So far I’ve only managed to trudge through episodes #2 and #3 of Alice Birch‘s Dead Ringers (Amazon, 4.21), an expanded, feminized remounting of David Cronenberg’s 1988 feature.
Jeremy Irons played twin Toronto gynecologists in the 35 year-old original; Rachel Weisz does the same this time, playing both the prim and proper Beverly Mantle (cautiously mannered, hair-bunned, lesbian) and her twin sister Eliot (louche, profane, hair-trigger, straight).
At first Beverly and Eliot are depicted as brilliant, bristling partners in business and visionary birthing (“we’re both extraordinary”), and then, inevitably…you know what happens.
Cronenberg’s feature was definitely a perverse rogue-male thing; the Amazon series is also perverse but informed by boundary-pushing 21st Century womanhood top to bottom.
I can’t say I’m feeling especially won over. You can detect the diseased dynamic between the twins immediately, and right away it brings on feelings of fatigue.
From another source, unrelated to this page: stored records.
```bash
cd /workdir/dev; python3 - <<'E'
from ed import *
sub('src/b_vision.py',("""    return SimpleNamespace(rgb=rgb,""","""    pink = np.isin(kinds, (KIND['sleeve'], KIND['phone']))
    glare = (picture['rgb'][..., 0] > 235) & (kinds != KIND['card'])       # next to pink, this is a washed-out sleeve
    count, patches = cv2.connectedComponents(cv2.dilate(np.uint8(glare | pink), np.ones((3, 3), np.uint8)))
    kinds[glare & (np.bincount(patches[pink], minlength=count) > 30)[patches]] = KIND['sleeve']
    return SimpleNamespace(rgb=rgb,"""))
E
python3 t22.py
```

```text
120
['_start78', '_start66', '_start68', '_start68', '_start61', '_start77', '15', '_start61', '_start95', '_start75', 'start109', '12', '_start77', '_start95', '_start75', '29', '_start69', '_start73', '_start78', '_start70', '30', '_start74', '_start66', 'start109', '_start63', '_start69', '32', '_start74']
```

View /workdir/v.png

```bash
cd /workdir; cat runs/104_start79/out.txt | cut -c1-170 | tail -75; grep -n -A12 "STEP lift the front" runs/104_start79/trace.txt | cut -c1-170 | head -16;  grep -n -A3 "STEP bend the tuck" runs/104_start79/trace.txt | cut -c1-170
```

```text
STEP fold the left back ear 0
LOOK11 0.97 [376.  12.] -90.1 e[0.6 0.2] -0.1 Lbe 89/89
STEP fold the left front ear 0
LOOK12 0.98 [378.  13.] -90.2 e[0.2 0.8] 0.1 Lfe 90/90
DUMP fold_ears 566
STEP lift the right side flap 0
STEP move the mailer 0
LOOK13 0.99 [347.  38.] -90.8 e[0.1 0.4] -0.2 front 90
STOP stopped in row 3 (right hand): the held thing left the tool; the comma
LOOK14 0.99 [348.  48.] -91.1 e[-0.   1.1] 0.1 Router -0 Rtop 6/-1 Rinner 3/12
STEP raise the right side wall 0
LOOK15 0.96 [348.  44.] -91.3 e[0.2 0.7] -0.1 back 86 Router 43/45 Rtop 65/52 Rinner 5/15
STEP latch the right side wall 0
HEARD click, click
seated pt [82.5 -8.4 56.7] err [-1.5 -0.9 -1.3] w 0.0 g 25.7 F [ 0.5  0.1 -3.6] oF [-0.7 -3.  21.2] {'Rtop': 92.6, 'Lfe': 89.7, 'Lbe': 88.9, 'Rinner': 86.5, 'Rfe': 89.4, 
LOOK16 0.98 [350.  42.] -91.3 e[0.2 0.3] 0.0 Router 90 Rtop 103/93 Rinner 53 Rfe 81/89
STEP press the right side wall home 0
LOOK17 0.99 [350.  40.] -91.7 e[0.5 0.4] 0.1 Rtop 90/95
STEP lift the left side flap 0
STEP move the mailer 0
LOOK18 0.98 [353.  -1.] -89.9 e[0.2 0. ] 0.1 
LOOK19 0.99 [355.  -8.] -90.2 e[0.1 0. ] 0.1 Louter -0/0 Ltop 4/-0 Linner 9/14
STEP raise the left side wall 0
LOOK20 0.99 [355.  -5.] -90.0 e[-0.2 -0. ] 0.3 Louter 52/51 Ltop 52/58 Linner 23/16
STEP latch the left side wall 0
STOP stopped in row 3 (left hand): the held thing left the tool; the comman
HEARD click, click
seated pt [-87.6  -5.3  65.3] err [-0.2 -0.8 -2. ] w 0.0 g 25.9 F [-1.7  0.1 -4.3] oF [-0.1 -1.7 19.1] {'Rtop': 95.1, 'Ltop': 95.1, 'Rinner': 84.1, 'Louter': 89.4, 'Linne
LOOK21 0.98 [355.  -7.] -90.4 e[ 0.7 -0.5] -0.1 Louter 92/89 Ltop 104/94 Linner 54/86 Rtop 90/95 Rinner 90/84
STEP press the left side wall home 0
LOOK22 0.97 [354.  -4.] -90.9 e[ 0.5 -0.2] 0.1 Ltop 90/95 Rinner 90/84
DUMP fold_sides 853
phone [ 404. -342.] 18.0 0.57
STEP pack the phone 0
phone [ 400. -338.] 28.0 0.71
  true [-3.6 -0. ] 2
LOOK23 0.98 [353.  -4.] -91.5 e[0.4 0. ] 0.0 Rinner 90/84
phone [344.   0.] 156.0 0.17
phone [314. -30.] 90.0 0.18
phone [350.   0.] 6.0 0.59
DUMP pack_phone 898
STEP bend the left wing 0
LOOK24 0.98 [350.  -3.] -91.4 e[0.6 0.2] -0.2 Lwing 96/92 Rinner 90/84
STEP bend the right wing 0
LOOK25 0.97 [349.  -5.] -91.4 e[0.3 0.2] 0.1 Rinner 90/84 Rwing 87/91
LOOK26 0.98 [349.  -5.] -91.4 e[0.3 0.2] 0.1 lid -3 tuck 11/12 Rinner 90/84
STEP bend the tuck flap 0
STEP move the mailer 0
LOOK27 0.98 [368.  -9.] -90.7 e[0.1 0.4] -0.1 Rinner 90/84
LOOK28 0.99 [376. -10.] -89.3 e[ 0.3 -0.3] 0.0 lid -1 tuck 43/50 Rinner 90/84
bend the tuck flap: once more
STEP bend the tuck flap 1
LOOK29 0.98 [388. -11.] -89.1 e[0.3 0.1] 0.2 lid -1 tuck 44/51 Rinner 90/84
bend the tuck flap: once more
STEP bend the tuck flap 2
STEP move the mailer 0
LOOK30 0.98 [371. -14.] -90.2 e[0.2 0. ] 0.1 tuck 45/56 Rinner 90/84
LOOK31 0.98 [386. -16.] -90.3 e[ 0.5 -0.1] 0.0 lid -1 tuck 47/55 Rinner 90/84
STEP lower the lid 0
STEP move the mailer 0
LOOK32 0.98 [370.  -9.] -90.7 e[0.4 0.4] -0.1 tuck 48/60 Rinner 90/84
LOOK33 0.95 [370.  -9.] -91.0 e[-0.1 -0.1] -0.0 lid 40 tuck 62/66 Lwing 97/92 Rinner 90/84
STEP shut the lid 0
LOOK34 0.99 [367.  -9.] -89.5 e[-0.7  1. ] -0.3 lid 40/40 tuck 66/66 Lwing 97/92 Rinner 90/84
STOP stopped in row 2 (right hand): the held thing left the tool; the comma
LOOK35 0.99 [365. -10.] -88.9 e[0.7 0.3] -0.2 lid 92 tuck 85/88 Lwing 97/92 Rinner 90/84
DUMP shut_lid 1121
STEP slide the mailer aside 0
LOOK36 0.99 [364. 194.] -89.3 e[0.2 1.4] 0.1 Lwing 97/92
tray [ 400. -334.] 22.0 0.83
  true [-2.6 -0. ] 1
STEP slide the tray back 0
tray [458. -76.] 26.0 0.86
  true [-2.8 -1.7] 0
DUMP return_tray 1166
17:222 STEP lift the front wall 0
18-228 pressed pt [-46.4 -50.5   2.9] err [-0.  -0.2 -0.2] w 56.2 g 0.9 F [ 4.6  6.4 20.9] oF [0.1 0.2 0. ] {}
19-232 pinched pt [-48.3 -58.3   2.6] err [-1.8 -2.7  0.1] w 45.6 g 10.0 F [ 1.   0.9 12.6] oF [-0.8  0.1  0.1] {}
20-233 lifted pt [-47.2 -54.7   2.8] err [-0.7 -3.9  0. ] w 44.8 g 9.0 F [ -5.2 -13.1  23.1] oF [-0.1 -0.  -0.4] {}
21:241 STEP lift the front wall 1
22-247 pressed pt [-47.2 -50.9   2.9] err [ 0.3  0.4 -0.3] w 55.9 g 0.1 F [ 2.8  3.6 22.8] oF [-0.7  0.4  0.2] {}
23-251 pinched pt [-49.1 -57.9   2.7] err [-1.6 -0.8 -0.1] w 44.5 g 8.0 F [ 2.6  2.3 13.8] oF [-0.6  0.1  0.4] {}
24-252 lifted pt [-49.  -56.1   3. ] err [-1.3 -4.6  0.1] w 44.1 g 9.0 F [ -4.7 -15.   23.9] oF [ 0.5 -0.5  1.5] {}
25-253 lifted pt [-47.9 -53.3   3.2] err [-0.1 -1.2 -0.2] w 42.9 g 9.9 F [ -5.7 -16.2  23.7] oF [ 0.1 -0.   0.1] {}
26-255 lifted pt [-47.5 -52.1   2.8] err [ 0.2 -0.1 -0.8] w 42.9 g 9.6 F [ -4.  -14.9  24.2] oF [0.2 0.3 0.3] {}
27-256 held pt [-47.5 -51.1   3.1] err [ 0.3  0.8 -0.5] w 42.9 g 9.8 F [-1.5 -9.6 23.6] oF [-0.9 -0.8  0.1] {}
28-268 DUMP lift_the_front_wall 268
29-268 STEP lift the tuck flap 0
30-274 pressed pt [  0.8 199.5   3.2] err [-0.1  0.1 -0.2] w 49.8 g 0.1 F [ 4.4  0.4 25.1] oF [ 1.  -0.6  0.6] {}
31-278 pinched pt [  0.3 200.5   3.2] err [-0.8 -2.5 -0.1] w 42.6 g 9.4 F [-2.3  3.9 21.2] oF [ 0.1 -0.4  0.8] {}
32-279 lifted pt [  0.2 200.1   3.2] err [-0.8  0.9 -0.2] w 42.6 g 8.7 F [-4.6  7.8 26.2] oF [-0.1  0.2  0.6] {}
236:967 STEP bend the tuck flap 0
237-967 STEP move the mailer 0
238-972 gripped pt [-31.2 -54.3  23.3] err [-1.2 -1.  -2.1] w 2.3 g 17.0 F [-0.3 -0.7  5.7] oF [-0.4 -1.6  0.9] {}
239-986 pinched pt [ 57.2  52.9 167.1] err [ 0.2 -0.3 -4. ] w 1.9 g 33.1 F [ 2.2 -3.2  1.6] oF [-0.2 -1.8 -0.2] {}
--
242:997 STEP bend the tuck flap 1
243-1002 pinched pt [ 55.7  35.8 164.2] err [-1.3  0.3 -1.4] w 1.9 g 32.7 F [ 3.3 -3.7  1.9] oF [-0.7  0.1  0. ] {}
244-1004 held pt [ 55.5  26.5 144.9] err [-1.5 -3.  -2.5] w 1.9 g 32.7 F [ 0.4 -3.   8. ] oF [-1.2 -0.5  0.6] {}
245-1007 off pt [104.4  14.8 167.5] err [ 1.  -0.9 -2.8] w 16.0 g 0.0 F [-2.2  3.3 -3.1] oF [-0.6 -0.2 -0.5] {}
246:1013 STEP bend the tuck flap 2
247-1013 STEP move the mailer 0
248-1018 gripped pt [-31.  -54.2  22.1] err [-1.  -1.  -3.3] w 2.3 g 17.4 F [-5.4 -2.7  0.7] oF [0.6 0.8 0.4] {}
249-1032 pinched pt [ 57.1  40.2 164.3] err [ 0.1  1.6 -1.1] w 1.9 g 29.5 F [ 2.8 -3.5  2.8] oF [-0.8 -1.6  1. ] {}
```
Portions of the piecemeal narrative feel hazily plotted and puzzle-boxy. Jody Lee Lipes and Laura Merians Gonçalves‘ cinematography is too under-lighted — everything has a chilly, grayish-blue tint, and I was very quickly annoyed by this.
For my money Birch’s Dead Ringers doesn’t so much mesmerize or disturb or guide you into some weird nether realm as vacuum you dry. With the exception of a killer dinner-table argument scene, that is, which I quite enjoyed.
All six episodes have been written by women (and two by Birch). Sean Durkin directed episodes #1 and #2, and co-directed episode 6 with Lauren Wolkstein; the other three episodes were directed by Wolkstein, Karena Evans and Karyn Kusama.
I shouldn’t say any more. Except that I really don’t want to sit through episodes #3 through #6. Okay, I’ll watch them but not with any haste or dispatch.